Ontem o Reino Unido anunciou a permissão para que esse tipo de ensaio seja conduzido no país. No mês que vem vai acontecer o primeiro experimento, com 90 voluntários saudáveis de 18 a 30 anos. Nesse momento não será testada nenhuma vacina. Todos eles vão ser expostos a uma quantidade pequena do vírus, para os cientistas observarem qual a menor quantidade necessária de SARS-CoV-2 para infectar um indivíduo. Eles também vão ver como o organismo reage e o que afeta a transmissão.
NOVOS TESTES
O presidente do Instituto Butantan, Dimas Covas, disse ontem que a CoronaVac funciona contra duas das novas variantes do coronavírus. “Nós já testamos lá na China essa vacina contra a variante inglesa e contra a variante sul-africana, com bons resultados. Agora nós estamos testando aqui no Butantan contra essa variante de Manaus”, afirmou, sem no entanto dar muitos detalhes. Temos a impressão de que deve se tratar de testes conduzidos em laboratório; se a notícia se confirmar, é ótima.
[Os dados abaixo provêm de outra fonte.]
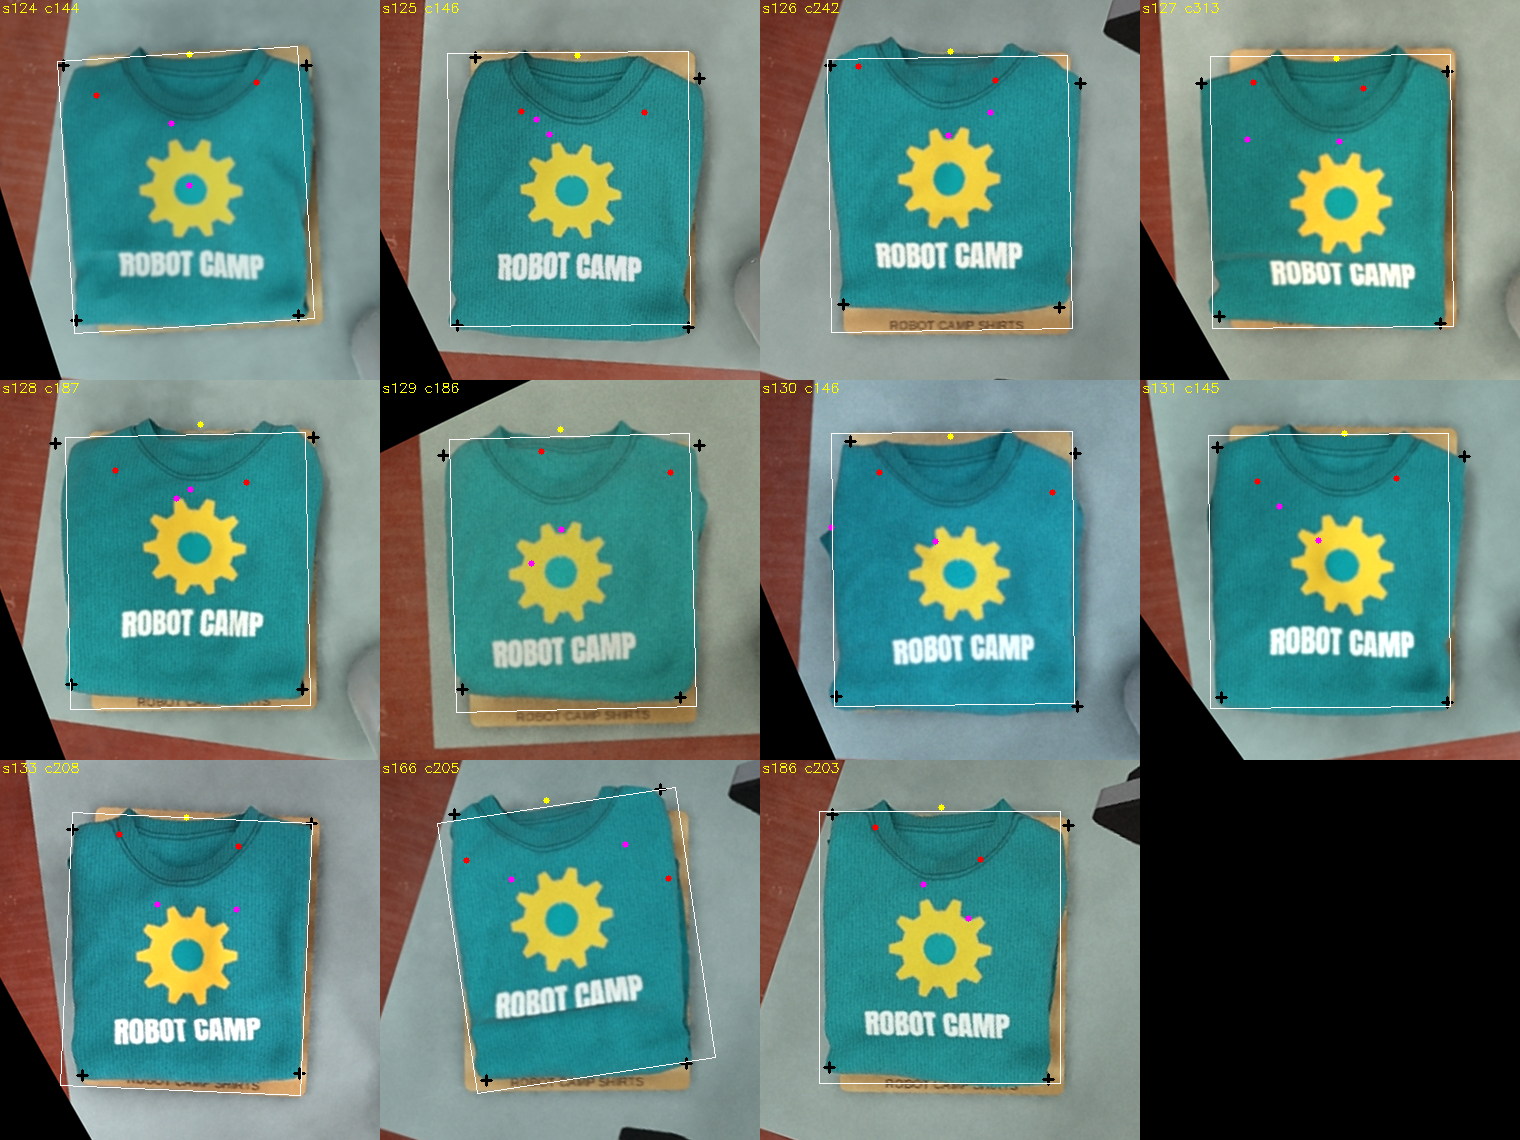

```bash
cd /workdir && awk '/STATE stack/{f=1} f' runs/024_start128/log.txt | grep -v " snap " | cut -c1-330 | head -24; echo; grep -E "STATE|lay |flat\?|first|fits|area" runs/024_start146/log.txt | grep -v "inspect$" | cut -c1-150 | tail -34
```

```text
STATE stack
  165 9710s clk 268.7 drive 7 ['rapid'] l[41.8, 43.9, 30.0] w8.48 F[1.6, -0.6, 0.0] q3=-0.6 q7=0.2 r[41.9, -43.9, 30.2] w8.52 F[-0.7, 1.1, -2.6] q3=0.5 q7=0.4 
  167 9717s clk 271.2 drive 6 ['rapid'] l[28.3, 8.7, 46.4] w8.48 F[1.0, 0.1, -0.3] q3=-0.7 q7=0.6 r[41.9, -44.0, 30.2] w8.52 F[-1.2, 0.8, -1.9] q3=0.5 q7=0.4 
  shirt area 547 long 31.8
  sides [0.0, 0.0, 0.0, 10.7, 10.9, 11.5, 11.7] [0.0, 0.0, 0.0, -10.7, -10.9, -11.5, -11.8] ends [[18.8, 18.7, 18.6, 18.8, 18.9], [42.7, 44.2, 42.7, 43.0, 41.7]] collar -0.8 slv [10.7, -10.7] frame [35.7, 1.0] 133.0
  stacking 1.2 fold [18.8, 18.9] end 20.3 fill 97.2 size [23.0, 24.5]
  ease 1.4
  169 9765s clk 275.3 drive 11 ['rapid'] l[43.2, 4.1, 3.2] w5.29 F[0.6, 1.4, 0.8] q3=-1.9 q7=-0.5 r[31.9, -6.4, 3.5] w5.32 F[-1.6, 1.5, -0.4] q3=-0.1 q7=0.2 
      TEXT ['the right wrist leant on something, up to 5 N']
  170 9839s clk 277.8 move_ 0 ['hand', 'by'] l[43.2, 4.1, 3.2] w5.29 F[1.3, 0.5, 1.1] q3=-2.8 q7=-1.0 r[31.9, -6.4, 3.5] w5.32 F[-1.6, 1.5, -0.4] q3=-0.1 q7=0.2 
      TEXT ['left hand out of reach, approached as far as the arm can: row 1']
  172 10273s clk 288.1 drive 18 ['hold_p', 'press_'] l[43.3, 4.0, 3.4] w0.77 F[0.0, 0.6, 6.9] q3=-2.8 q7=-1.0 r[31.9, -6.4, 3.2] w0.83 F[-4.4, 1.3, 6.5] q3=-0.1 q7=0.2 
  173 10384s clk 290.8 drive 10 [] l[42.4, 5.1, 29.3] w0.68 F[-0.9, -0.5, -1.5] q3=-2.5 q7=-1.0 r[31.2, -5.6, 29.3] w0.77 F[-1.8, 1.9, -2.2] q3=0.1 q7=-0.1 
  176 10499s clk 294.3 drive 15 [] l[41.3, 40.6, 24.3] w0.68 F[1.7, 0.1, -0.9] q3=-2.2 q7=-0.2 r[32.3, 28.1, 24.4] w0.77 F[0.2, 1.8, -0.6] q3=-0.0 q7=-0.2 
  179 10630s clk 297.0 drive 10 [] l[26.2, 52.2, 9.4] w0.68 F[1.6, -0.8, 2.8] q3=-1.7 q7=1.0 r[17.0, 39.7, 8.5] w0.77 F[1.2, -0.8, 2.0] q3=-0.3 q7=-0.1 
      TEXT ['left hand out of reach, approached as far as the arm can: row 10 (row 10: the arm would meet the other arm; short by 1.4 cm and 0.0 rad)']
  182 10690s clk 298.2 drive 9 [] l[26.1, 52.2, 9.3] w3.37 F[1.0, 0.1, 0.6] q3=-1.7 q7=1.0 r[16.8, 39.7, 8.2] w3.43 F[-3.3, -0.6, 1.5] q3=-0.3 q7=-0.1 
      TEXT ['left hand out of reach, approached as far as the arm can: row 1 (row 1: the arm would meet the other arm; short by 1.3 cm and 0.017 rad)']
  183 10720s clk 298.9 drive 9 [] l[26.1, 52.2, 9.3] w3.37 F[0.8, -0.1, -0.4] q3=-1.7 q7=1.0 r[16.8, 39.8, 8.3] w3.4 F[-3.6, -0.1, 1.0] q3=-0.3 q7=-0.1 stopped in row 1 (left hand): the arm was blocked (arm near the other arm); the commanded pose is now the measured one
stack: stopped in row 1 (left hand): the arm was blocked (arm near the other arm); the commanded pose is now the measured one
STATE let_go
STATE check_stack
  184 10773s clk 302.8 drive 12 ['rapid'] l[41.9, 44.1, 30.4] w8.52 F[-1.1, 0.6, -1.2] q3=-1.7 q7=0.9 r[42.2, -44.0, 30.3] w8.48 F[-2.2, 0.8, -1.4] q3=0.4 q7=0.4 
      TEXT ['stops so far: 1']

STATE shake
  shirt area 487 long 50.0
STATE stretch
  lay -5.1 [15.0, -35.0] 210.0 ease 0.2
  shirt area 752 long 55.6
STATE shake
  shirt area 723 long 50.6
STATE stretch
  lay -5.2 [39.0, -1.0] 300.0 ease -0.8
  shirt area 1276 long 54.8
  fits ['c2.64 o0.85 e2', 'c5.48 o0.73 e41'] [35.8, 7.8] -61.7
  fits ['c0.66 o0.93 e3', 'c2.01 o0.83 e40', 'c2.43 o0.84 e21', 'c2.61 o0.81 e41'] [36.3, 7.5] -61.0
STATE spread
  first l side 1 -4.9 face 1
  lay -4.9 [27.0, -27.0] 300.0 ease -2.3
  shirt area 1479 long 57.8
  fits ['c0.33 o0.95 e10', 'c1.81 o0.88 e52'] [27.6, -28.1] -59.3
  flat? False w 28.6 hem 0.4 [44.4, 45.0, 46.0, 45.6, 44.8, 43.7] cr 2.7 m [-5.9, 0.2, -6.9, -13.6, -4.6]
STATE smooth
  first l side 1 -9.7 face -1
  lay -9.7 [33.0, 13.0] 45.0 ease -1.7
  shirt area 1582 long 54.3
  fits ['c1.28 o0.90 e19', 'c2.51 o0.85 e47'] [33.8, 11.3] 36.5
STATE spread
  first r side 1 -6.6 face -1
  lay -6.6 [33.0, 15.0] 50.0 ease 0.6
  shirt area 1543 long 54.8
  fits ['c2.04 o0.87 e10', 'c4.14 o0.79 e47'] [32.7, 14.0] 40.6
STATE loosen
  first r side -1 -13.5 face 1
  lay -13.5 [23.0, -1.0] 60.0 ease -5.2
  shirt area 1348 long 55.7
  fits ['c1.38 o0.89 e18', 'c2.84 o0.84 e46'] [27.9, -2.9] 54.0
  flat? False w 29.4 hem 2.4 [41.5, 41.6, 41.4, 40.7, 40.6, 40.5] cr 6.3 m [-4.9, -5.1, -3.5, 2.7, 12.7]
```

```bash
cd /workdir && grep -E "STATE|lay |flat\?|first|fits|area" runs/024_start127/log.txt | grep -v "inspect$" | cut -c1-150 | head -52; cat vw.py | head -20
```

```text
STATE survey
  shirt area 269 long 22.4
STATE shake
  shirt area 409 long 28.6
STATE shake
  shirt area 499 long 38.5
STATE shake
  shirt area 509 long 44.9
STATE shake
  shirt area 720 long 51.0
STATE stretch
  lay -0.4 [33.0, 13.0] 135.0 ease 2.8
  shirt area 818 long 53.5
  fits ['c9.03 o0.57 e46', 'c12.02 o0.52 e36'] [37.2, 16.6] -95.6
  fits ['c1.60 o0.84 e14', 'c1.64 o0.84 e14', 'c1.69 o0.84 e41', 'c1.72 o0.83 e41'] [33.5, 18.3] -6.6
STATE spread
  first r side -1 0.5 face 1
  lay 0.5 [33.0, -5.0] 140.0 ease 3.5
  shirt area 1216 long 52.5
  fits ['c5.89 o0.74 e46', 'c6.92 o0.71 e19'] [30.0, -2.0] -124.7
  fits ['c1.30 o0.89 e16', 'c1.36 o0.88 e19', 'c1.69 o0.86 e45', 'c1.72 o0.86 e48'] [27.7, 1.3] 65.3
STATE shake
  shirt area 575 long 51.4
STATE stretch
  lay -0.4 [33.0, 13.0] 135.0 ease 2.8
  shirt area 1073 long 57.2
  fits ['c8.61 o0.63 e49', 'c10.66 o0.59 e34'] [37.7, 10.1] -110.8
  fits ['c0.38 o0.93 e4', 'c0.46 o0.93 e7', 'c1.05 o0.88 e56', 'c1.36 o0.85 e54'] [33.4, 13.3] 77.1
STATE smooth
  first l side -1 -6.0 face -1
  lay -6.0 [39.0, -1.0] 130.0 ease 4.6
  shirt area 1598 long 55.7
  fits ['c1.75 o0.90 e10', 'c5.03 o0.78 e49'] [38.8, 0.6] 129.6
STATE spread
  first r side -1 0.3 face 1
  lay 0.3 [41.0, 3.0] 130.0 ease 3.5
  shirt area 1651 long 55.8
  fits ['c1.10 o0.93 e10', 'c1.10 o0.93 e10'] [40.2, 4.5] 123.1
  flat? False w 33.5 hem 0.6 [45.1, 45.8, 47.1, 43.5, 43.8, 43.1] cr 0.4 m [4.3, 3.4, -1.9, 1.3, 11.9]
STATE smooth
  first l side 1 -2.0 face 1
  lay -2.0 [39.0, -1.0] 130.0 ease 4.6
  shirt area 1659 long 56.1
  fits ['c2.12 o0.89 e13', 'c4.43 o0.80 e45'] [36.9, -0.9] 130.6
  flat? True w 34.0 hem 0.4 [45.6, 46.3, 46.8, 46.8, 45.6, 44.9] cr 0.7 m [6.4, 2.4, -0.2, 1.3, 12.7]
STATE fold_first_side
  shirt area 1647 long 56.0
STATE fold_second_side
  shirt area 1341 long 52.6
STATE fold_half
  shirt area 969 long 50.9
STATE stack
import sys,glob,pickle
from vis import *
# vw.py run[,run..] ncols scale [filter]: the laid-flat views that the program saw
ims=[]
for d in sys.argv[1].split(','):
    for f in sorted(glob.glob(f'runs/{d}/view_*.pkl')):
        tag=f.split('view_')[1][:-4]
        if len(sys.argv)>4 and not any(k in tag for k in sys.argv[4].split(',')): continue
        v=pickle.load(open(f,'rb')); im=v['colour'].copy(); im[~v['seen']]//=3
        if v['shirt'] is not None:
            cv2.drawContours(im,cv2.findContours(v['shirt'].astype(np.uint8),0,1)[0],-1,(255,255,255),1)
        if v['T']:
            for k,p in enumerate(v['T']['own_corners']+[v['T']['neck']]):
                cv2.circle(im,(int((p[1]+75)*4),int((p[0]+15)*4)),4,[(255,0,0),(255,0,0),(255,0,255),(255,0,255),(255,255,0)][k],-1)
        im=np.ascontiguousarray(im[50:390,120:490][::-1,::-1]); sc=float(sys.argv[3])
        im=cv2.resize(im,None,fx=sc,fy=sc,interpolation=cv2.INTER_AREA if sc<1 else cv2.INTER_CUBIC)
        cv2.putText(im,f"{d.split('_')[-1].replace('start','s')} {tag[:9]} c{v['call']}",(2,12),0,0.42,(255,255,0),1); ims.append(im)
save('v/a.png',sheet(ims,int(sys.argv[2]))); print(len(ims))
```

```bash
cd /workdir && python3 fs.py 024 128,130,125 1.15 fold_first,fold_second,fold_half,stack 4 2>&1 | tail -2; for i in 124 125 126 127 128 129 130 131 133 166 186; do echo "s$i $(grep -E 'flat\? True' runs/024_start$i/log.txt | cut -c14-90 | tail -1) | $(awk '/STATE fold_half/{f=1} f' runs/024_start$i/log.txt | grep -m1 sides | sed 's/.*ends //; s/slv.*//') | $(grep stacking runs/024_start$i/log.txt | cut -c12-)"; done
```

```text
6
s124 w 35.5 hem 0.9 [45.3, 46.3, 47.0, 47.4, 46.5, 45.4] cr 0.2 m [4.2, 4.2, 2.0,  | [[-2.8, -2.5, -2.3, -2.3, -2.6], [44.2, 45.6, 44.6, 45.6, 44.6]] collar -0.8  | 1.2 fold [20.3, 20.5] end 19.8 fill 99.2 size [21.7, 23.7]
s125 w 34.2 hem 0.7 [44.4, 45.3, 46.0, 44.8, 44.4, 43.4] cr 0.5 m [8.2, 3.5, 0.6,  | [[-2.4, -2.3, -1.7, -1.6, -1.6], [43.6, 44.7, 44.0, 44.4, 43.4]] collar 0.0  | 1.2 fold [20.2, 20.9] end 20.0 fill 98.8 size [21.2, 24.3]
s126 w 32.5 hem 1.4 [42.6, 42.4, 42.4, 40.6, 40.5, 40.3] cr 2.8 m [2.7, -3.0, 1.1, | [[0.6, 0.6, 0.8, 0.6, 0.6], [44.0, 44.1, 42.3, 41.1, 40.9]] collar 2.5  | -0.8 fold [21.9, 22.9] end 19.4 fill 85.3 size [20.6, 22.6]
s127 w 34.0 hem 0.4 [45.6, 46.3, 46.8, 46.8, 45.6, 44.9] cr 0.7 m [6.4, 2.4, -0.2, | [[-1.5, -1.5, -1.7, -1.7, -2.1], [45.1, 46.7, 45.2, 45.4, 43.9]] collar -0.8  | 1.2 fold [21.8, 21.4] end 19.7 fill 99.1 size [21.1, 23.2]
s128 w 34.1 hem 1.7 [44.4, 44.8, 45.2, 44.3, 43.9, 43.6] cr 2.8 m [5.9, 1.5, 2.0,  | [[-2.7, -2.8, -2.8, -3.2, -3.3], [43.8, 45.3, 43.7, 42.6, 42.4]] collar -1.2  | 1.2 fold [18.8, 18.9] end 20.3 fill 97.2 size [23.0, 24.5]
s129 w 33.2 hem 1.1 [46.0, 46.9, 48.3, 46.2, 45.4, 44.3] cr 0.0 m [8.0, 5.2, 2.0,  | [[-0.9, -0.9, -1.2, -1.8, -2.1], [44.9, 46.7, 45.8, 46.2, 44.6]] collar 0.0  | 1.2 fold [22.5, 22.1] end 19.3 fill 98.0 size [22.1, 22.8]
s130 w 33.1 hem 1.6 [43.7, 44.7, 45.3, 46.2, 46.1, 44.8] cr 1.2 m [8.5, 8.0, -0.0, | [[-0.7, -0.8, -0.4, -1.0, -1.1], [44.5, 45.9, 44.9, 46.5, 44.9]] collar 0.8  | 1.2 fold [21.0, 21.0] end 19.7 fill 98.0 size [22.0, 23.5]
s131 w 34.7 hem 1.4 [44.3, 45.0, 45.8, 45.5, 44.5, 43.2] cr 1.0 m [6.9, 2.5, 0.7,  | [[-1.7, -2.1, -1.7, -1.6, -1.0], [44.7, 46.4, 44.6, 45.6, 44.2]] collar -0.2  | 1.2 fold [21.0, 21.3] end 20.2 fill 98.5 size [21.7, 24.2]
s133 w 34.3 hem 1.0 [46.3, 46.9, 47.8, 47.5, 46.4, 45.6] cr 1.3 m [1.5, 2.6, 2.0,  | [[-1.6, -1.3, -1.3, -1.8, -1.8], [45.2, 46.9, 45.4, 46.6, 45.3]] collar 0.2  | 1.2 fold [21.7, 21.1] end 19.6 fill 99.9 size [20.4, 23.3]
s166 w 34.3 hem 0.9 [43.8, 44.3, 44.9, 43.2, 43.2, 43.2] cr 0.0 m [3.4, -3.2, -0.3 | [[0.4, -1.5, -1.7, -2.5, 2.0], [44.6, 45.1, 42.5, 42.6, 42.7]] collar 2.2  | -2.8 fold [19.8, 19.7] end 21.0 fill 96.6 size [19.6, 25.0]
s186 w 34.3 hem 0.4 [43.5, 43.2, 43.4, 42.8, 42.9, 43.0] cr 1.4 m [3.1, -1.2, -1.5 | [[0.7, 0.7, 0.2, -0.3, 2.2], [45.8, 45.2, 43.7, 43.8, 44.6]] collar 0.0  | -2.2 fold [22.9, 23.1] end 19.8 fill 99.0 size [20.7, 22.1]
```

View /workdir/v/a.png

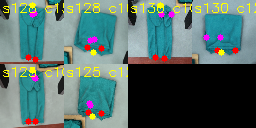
Foi também com base em experimentos de laboratório que pesquisadores anunciaram ontem a perda de potência da vacina da Pfizer/BioNTech frente à variante identificada na África do Sul. Houve queda bem significativa, de dois terços, no poder de neutralização dos anticorpos.
Esse tipo de ensaio indica como os anticorpos reagem ao vírus, mas só por meio deles não dá para dizer o quanto uma vacina pode proteger pessoas reais.
PRIMEIRA MORTE
Pela primeira vez, foi registrada no Brasil a morte de um paciente que voltou a testar positivo para o SARS-CoV-2 depois de já ter sido diagnosticado um mês antes. Não dá para dizer que tenha sido uma reinfecção porque, no primeiro teste, não houve sequenciamento genômico da amostra, então pode ter sido uma única infecção prolongada que voltou a gerar sintomas.